Gran checked her reflected teeth for lipstick. Given the day's trajectory, it was statistically probable she'd insist Lily apologize to the intern, too, but no: “Don't give him the time of day.”

“He's not going to be asking the time of day. He's going to be asking—”

Gran held up a hand for silence. She poked her head into the hall. “Young man, this is not an appropriate place to loiter.” Lily didn't catch le Tool-beck's reply. Gran turned back to her and winked. Lily would need to run a soup kitchen while maintaining a 4.0 to properly deserve her grandmother. Gran returned to the sinks. “Let's give it a moment,” she said.

A
glug
and a flush and a stall door opened. Mona Rosko, which explained the incredible lurking Nicky. He must be setting up an ambush. Ms. Rosko gave her an assessing stare. “Hello,” Lily said, all Miss Friendly Teen USA, Who in No Way Sicced the Press on Your Possibly Jailbird Daughter. “How are you this afternoon?”

Gran stepped between the two of them, even though she had this master plan wherein Lily fessed up and apologized.

Ms. Rosko held her palms below the tap. The sensor wasn't working right. She waved her hands beneath it like a deranged mime.

“There was a reporter outside,” Gran said, even though it was Lily's screwup and Lily's apology and Nicky Tullbeck was only an intern anyway. Lily would need a 4.0, a soup kitchen, and an Olympic gold medal to properly deserve her grandmother.

“He's just an intern,” she said, because it needed saying.

“I'm not surprised. There'll be opinions today.” Ms. Rosko said
opinions
in a way that made her own very low ones abundantly clear. The water hissed on.

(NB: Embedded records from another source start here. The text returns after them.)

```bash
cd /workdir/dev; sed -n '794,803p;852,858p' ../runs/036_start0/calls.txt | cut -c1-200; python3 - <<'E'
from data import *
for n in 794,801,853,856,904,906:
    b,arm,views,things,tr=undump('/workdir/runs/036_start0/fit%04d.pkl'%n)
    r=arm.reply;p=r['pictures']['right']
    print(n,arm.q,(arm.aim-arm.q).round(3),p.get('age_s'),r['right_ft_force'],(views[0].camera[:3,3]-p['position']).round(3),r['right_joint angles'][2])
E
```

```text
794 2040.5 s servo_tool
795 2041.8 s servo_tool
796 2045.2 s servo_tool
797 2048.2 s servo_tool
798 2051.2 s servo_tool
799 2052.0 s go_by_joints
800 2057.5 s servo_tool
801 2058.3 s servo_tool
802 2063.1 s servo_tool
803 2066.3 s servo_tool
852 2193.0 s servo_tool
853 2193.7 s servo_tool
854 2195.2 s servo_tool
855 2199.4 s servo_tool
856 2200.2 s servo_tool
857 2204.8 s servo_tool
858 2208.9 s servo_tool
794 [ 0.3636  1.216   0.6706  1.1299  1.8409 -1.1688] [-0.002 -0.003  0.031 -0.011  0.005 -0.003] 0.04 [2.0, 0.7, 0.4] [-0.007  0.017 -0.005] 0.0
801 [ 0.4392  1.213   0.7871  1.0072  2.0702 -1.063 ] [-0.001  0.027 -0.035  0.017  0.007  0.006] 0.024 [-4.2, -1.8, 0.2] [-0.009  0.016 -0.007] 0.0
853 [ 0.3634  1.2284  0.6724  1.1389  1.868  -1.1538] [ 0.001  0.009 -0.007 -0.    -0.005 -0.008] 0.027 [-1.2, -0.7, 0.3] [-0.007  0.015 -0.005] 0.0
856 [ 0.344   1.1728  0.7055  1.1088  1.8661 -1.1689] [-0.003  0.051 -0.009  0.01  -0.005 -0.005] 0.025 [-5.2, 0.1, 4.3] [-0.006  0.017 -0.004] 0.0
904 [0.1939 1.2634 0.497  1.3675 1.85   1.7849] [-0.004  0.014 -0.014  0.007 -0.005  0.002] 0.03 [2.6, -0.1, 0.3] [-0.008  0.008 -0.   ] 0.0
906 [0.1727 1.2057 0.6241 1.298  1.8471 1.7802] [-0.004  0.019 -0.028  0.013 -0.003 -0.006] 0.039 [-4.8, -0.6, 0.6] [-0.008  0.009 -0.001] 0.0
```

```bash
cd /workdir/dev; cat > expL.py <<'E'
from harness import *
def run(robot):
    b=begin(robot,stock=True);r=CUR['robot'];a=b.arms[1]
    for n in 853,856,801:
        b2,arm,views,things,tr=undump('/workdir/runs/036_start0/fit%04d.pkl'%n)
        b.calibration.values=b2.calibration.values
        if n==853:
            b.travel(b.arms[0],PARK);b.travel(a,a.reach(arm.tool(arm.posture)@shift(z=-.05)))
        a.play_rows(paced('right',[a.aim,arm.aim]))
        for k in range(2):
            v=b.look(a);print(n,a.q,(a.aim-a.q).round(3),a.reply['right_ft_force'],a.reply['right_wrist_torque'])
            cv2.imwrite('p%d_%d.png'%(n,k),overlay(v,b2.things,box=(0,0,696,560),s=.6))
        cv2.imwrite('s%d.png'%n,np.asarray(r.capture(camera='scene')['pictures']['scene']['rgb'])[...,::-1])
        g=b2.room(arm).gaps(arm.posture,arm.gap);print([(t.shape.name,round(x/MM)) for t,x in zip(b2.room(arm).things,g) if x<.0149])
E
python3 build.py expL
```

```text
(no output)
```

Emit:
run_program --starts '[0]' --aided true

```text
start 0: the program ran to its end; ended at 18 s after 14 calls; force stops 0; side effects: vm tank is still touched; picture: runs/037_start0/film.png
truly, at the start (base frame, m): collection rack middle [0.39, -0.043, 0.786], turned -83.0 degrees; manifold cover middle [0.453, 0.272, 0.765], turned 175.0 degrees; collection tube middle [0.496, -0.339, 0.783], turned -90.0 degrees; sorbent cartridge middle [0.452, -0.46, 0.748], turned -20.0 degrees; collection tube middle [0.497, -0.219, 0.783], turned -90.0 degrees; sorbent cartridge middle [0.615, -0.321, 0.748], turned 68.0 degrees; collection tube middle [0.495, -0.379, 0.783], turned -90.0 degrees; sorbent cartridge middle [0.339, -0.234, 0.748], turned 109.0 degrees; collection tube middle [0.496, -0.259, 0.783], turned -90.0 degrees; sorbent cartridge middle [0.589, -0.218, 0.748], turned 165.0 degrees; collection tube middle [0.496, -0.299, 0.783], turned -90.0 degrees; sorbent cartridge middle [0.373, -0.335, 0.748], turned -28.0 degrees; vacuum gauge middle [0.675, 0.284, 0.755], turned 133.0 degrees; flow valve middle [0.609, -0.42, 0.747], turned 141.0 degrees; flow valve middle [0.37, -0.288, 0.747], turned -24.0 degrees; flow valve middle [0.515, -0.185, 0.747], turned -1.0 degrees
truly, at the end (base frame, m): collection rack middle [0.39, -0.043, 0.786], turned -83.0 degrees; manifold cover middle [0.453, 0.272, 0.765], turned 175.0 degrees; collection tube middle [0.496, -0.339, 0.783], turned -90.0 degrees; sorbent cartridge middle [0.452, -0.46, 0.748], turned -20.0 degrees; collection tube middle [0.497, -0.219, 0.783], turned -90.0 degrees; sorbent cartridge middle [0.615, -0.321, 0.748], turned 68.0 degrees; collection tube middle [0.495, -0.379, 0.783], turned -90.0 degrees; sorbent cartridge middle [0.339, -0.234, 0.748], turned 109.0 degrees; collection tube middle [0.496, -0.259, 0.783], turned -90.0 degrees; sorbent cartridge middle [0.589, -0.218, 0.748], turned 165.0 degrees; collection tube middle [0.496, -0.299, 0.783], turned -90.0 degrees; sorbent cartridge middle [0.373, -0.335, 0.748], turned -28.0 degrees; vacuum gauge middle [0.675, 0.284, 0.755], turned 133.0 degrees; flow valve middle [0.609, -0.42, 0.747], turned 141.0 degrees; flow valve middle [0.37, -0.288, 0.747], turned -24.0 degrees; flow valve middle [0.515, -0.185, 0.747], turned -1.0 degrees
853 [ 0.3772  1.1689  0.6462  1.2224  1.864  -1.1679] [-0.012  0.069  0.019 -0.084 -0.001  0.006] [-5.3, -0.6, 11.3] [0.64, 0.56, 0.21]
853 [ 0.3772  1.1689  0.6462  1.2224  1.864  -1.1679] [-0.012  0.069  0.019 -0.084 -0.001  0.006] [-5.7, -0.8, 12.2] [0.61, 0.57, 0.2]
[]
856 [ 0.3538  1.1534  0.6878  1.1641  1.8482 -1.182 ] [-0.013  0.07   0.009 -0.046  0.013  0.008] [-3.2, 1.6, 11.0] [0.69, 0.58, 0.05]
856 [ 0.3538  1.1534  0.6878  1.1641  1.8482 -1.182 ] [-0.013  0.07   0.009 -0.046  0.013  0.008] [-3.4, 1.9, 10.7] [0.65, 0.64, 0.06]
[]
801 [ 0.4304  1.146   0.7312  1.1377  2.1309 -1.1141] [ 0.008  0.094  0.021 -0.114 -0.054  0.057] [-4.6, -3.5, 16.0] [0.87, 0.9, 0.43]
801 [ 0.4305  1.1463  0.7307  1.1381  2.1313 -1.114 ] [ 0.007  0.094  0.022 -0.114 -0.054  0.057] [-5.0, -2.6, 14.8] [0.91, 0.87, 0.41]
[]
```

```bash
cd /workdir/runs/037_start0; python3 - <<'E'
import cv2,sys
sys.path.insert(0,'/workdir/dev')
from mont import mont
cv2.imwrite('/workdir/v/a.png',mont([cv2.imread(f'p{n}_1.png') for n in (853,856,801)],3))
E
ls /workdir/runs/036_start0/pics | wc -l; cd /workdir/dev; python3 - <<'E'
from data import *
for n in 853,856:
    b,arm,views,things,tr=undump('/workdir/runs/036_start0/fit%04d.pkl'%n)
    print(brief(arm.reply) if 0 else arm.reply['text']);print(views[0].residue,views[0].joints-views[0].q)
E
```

“I was talking to this one before. About your daughter.” Lily's voice was in full-on revolution. Everything came out as if punctuated with a question mark. “I was trying to help. I was trying to get people on your side.” Ms. Rosko pumped the soap dispenser. Lily said, “I thought if everyone knew she's in Afghanistan—it's the kind of thing that would get people rooting for you. I thought—”

“Don't help me.” Ms. Rosko began to lather. It looked like spit.

“I only wanted to explain how—”

“We don't need help from you.” She rinsed.

“The guy outside—he wants confirmation of your daughter's name. Carrie, right? With the army?” There were simple explanations at the ready. No, I said Karen, dear. I said the Marines.

The water shut off without warning. Ms. Rosko's hands were still coated with foam. She waved at the tap. “Know what they charge a month in HOA fees? And they can't even get a faucet working.”

Lily stepped aside. “I didn't have any trouble with this one.”

“You've never had any trouble.”

“Where's Tyson?” Points to Gran for deflecting.

Mona Rosko jerked a soapy thumb toward the next stall. “He's five and a half. Old enough to pee solo. I haven't left him on his lonesome, if that's what you're implying.” There was no actual sign of Tyson, but then there wouldn't be. He was a slight kid. His feet reached nowhere near the floor.

“Gran was only asking.”

“And I was only telling.”

With a simple pair of questions, Lily could wreck this woman. Are you sure it's a good idea to have him in the ladies' room? Won't it lead to (gasp) gender confusion? She wouldn't be
Die Schaden Fräulein
—coming soon to a theater near you!—in front of Gran though. She absolutely would not. “You should speak out at the meeting,” she said instead. “I really think people will be pulling for you.”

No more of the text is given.